Question

It has been observed that some persons who suffer acute heartburn, again suffer acute heartburn within one year of the first episode. This is due, in part, to damage from the first episode. The performance of a new drug designed to prevent a second episode is to be tested for its effectiveness in preventing a second episode. In order to do this two groups of people suffering a first episode are selected. There are 163 people in the first group and this group will be administered the new drug. There are 160 people in the second group and this group wil be administered a placebo. After one year, 13% of the first group has a second episode and 14% of the second group has a second episode. Select a 90% confidence interval for the difference in true proportion of the two groups.

a) [0.00590, 0.0251].
b) [0.00690, 0.0551].
c) [0.0890, 0.0551].
d) [0.00690, 0.0351].
e) [0.00890, 0.0651].

Answer 1

90% confidence interval for the difference in true proportion of the two groups is (-0.0717, 0.0517).

Explanation:

Before building the confidence interval, we need to understand the central limit theorem and subtraction of normal variables.

Central Limit Theorem

The Central Limit Theorem estabilishes that, for a normally distributed random variable X, with mean
`\mu` and standard deviation
`\sigma`, the sampling distribution of the sample means with size n can be approximated to a normal distribution with mean
`\mu` and standard deviation
`s = (\sigma)/(√(n))`.

For a skewed variable, the Central Limit Theorem can also be applied, as long as n is at least 30.

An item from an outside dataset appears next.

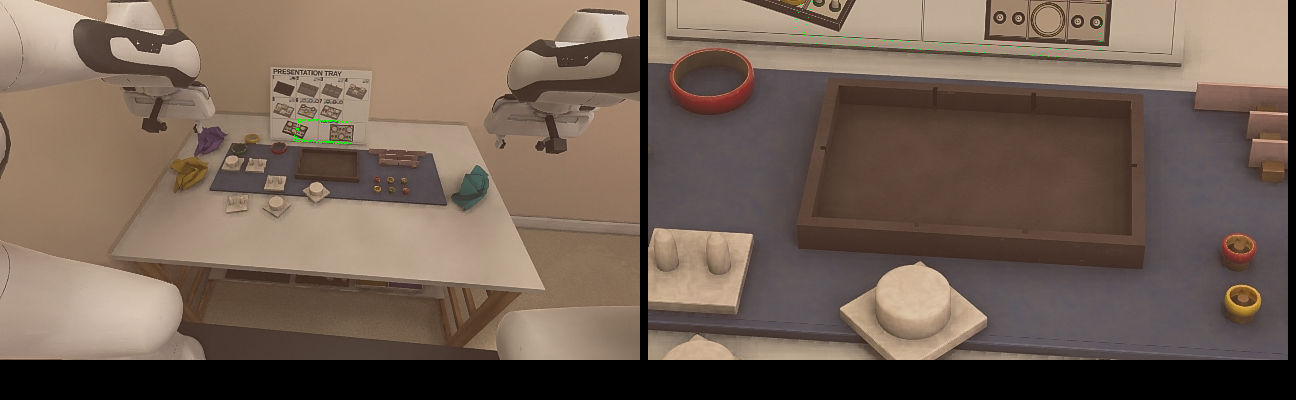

For a proportion p in a sample of size n, the sampling distribution of the sample proportion will be approximately normal with mean
`\mu = p` and standard deviation
`s = \sqrt{(p(1-p))/(n)}`

Subtraction between normal variables:

When two normal variables are subtracted, the mean is the difference of the means, while the standard deviation is the square root of the sum of the variances.

First group: Sample of 163, 13% has a second episode.

This means that:

`p_1 = 0.13, s_1 = \sqrt{(0.13*0.87)/(163)} = 0.026`

Second group: Sample of 160, 14% has a second episode

This means that:

`p_2 = 0.14, s_2 = \sqrt{(0.14*0.86)/(160)} = 0.027`

Distribution of the difference:

`p = p_1 - p_2 = 0.13 - 0.14 = -0.01`

`s = √(s_1^2+s_2^2) = √(0.026^2+0.027^2) = 0.0375`

Confidence interval:

The confidence interval is:

`p \pm zs`

In which

z is the zscore that has a pvalue of
`1 - (\alpha)/(2)`.

90% confidence level

So
`\alpha = 0.1`, z is the value of Z that has a pvalue of
`1 - (0.1)/(2) = 0.95`, so
`Z = 1.645`.

Lower bound:

`p - 1.645s = -0.01 - 1.645*0.0375 = -0.0717`

Upper bound:

`p + 1.645s = -0.01 + 1.645*0.0375 = 0.0517`

90% confidence interval for the difference in true proportion of the two groups is (-0.0717, 0.0517).